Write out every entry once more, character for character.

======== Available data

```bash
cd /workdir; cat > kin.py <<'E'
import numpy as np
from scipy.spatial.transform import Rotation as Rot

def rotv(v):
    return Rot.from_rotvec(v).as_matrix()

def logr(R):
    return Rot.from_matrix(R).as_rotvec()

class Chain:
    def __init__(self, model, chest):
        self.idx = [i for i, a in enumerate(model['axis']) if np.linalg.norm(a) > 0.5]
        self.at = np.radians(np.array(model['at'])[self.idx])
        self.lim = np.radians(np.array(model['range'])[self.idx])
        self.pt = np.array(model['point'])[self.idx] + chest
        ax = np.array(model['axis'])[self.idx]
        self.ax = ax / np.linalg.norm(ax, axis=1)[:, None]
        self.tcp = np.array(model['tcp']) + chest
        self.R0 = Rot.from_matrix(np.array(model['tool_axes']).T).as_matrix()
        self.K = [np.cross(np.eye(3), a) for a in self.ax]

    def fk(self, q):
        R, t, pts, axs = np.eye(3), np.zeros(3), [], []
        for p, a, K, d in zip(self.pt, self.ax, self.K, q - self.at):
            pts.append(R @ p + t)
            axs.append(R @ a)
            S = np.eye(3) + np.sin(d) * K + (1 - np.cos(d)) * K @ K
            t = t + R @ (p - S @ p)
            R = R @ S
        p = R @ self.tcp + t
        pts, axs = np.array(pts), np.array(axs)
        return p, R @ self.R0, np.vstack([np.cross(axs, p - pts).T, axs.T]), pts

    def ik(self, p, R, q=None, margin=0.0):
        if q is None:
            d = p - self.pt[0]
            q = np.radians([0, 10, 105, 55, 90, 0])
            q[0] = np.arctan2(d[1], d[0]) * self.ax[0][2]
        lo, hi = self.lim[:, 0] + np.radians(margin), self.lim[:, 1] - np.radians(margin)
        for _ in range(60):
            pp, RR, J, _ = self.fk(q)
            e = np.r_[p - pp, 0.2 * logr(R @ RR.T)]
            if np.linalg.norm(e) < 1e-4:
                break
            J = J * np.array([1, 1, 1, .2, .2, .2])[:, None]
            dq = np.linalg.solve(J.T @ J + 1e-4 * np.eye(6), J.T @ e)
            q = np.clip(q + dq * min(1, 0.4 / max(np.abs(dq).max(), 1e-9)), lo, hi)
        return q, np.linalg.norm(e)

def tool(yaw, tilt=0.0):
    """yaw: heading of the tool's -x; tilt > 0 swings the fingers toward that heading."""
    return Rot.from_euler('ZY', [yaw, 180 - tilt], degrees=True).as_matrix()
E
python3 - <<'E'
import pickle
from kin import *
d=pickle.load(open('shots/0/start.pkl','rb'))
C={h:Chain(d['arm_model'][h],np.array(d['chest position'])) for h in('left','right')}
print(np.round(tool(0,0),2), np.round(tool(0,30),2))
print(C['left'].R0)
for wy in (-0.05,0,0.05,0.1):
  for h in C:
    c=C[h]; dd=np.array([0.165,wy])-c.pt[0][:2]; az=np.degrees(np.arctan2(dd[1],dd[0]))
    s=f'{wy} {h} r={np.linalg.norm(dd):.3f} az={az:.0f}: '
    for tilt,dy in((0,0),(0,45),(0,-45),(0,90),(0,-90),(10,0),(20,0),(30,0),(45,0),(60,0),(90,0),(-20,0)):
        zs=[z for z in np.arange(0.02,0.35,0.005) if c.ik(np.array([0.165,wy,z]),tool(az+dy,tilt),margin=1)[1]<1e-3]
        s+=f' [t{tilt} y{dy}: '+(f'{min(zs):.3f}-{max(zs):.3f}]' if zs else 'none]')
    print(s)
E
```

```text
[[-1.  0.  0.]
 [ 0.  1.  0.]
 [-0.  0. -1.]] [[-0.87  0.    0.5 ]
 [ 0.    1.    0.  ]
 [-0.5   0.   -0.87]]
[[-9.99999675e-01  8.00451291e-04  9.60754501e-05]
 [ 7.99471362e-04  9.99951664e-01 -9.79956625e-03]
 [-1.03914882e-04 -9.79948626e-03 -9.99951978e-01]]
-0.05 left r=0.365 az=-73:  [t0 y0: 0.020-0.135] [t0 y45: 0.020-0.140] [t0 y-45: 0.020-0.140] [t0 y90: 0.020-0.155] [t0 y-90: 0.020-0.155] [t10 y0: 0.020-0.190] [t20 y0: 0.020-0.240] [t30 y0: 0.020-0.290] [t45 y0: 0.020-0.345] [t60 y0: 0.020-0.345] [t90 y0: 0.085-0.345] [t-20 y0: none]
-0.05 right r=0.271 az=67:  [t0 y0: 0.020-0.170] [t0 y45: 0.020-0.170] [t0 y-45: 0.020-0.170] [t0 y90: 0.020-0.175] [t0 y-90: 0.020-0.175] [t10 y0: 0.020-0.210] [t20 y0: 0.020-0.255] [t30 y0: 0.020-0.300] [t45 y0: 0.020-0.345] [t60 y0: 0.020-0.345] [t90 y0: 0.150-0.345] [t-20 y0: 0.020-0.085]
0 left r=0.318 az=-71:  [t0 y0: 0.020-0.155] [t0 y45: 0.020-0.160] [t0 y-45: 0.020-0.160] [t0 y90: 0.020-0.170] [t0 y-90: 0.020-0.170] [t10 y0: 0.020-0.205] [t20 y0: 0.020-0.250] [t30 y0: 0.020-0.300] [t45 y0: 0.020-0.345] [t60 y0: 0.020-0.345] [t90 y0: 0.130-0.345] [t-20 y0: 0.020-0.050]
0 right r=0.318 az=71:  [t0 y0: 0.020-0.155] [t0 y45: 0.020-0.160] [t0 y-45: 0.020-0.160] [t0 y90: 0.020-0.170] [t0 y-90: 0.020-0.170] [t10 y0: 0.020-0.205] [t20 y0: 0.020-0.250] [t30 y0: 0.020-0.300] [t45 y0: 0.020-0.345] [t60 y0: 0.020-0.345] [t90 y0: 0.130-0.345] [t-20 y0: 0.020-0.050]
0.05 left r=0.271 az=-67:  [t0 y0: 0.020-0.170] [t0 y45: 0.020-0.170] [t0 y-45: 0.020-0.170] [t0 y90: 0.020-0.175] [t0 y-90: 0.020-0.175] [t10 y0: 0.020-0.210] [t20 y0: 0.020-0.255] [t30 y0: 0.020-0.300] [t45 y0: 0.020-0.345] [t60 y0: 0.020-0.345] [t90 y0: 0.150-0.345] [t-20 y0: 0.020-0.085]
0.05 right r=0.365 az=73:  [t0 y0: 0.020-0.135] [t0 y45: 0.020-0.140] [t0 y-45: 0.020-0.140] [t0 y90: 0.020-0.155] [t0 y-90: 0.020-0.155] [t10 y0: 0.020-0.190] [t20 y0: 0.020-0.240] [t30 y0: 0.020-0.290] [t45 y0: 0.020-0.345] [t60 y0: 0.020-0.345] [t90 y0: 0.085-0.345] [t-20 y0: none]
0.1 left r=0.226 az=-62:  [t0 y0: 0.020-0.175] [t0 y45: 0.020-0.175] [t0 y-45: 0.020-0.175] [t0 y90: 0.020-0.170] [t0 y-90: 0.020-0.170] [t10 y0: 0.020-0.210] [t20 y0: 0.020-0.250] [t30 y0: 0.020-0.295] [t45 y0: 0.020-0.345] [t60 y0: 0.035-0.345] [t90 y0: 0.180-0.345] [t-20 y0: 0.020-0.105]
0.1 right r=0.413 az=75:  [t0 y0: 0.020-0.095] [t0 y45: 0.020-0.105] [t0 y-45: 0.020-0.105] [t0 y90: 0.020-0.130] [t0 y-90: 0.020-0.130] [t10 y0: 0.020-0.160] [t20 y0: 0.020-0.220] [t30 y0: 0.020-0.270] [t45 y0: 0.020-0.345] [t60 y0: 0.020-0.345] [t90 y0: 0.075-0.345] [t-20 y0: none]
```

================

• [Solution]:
```bash
cd /workdir; cat > kin.py <<'E'
import numpy as np
from scipy.spatial.transform import Rotation as Rot

def rotv(v):
    return Rot.from_rotvec(v).as_matrix()

def logr(R):
    return Rot.from_matrix(R).as_rotvec()

class Chain:
    def __init__(self, model, chest):
        self.idx = [i for i, a in enumerate(model['axis']) if np.linalg.norm(a) > 0.5]
        self.at = np.radians(np.array(model['at'])[self.idx])
        self.lim = np.radians(np.array(model['range'])[self.idx])
        self.pt = np.array(model['point'])[self.idx] + chest
        ax = np.array(model['axis'])[self.idx]
        self.ax = ax / np.linalg.norm(ax, axis=1)[:, None]
        self.tcp = np.array(model['tcp']) + chest
        self.R0 = Rot.from_matrix(np.array(model['tool_axes']).T).as_matrix()
        self.K = [np.cross(np.eye(3), a) for a in self.ax]

    def fk(self, q):
        R, t, pts, axs = np.eye(3), np.zeros(3), [], []
        for p, a, K, d in zip(self.pt, self.ax, self.K, q - self.at):
            pts.append(R @ p + t)
            axs.append(R @ a)
            S = np.eye(3) + np.sin(d) * K + (1 - np.cos(d)) * K @ K
            t = t + R @ (p - S @ p)
            R = R @ S
        p = R @ self.tcp + t
        pts, axs = np.array(pts), np.array(axs)
        return p, R @ self.R0, np.vstack([np.cross(axs, p - pts).T, axs.T]), pts

    def ik(self, p, R, q=None, margin=0.0):
        if q is None:
            d = p - self.pt[0]
            q = np.radians([0, 10, 105, 55, 90, 0])
            q[0] = np.arctan2(d[1], d[0]) * self.ax[0][2]
        lo, hi = self.lim[:, 0] + np.radians(margin), self.lim[:, 1] - np.radians(margin)
        for _ in range(60):
            pp, RR, J, _ = self.fk(q)
            e = np.r_[p - pp, 0.2 * logr(R @ RR.T)]
            if np.linalg.norm(e) < 1e-4:
                break
            J = J * np.array([1, 1, 1, .2, .2, .2])[:, None]
            dq = np.linalg.solve(J.T @ J + 1e-4 * np.eye(6), J.T @ e)
            q = np.clip(q + dq * min(1, 0.4 / max(np.abs(dq).max(), 1e-9)), lo, hi)
        return q, np.linalg.norm(e)

def tool(yaw, tilt=0.0):
    """yaw: heading of the tool's -x; tilt > 0 swings the fingers toward that heading."""
    return Rot.from_euler('ZY', [yaw, 180 - tilt], degrees=True).as_matrix()
E
python3 - <<'E'
import pickle
from kin import *
d=pickle.load(open('shots/0/start.pkl','rb'))
C={h:Chain(d['arm_model'][h],np.array(d['chest position'])) for h in('left','right')}
print(np.round(tool(0,0),2), np.round(tool(0,30),2))
print(C['left'].R0)
for wy in (-0.05,0,0.05,0.1):
  for h in C:
    c=C[h]; dd=np.array([0.165,wy])-c.pt[0][:2]; az=np.degrees(np.arctan2(dd[1],dd[0]))
    s=f'{wy} {h} r={np.linalg.norm(dd):.3f} az={az:.0f}: '
    for tilt,dy in((0,0),(0,45),(0,-45),(0,90),(0,-90),(10,0),(20,0),(30,0),(45,0),(60,0),(90,0),(-20,0)):
        zs=[z for z in np.arange(0.02,0.35,0.005) if c.ik(np.array([0.165,wy,z]),tool(az+dy,tilt),margin=1)[1]<1e-3]
        s+=f' [t{tilt} y{dy}: '+(f'{min(zs):.3f}-{max(zs):.3f}]' if zs else 'none]')
    print(s)
E
```

```text
[[-1.  0.  0.]
 [ 0.  1.  0.]
 [-0.  0. -1.]] [[-0.87  0.    0.5 ]
 [ 0.    1.    0.  ]
 [-0.5   0.   -0.87]]
[[-9.99999675e-01  8.00451291e-04  9.60754501e-05]
 [ 7.99471362e-04  9.99951664e-01 -9.79956625e-03]
 [-1.03914882e-04 -9.79948626e-03 -9.99951978e-01]]
-0.05 left r=0.365 az=-73:  [t0 y0: 0.020-0.135] [t0 y45: 0.020-0.140] [t0 y-45: 0.020-0.140] [t0 y90: 0.020-0.155] [t0 y-90: 0.020-0.155] [t10 y0: 0.020-0.190] [t20 y0: 0.020-0.240] [t30 y0: 0.020-0.290] [t45 y0: 0.020-0.345] [t60 y0: 0.020-0.345] [t90 y0: 0.085-0.345] [t-20 y0: none]
-0.05 right r=0.271 az=67:  [t0 y0: 0.020-0.170] [t0 y45: 0.020-0.170] [t0 y-45: 0.020-0.170] [t0 y90: 0.020-0.175] [t0 y-90: 0.020-0.175] [t10 y0: 0.020-0.210] [t20 y0: 0.020-0.255] [t30 y0: 0.020-0.300] [t45 y0: 0.020-0.345] [t60 y0: 0.020-0.345] [t90 y0: 0.150-0.345] [t-20 y0: 0.020-0.085]
0 left r=0.318 az=-71:  [t0 y0: 0.020-0.155] [t0 y45: 0.020-0.160] [t0 y-45: 0.020-0.160] [t0 y90: 0.020-0.170] [t0 y-90: 0.020-0.170] [t10 y0: 0.020-0.205] [t20 y0: 0.020-0.250] [t30 y0: 0.020-0.300] [t45 y0: 0.020-0.345] [t60 y0: 0.020-0.345] [t90 y0: 0.130-0.345] [t-20 y0: 0.020-0.050]
0 right r=0.318 az=71:  [t0 y0: 0.020-0.155] [t0 y45: 0.020-0.160] [t0 y-45: 0.020-0.160] [t0 y90: 0.020-0.170] [t0 y-90: 0.020-0.170] [t10 y0: 0.020-0.205] [t20 y0: 0.020-0.250] [t30 y0: 0.020-0.300] [t45 y0: 0.020-0.345] [t60 y0: 0.020-0.345] [t90 y0: 0.130-0.345] [t-20 y0: 0.020-0.050]
0.05 left r=0.271 az=-67:  [t0 y0: 0.020-0.170] [t0 y45: 0.020-0.170] [t0 y-45: 0.020-0.170] [t0 y90: 0.020-0.175] [t0 y-90: 0.020-0.175] [t10 y0: 0.020-0.210] [t20 y0: 0.020-0.255] [t30 y0: 0.020-0.300] [t45 y0: 0.020-0.345] [t60 y0: 0.020-0.345] [t90 y0: 0.150-0.345] [t-20 y0: 0.020-0.085]
0.05 right r=0.365 az=73:  [t0 y0: 0.020-0.135] [t0 y45: 0.020-0.140] [t0 y-45: 0.020-0.140] [t0 y90: 0.020-0.155] [t0 y-90: 0.020-0.155] [t10 y0: 0.020-0.190] [t20 y0: 0.020-0.240] [t30 y0: 0.020-0.290] [t45 y0: 0.020-0.345] [t60 y0: 0.020-0.345] [t90 y0: 0.085-0.345] [t-20 y0: none]
0.1 left r=0.226 az=-62:  [t0 y0: 0.020-0.175] [t0 y45: 0.020-0.175] [t0 y-45: 0.020-0.175] [t0 y90: 0.020-0.170] [t0 y-90: 0.020-0.170] [t10 y0: 0.020-0.210] [t20 y0: 0.020-0.250] [t30 y0: 0.020-0.295] [t45 y0: 0.020-0.345] [t60 y0: 0.035-0.345] [t90 y0: 0.180-0.345] [t-20 y0: 0.020-0.105]
0.1 right r=0.413 az=75:  [t0 y0: 0.020-0.095] [t0 y45: 0.020-0.105] [t0 y-45: 0.020-0.105] [t0 y90: 0.020-0.130] [t0 y-90: 0.020-0.130] [t10 y0: 0.020-0.160] [t20 y0: 0.020-0.220] [t30 y0: 0.020-0.270] [t45 y0: 0.020-0.345] [t60 y0: 0.020-0.345] [t90 y0: 0.075-0.345] [t-20 y0: none]
```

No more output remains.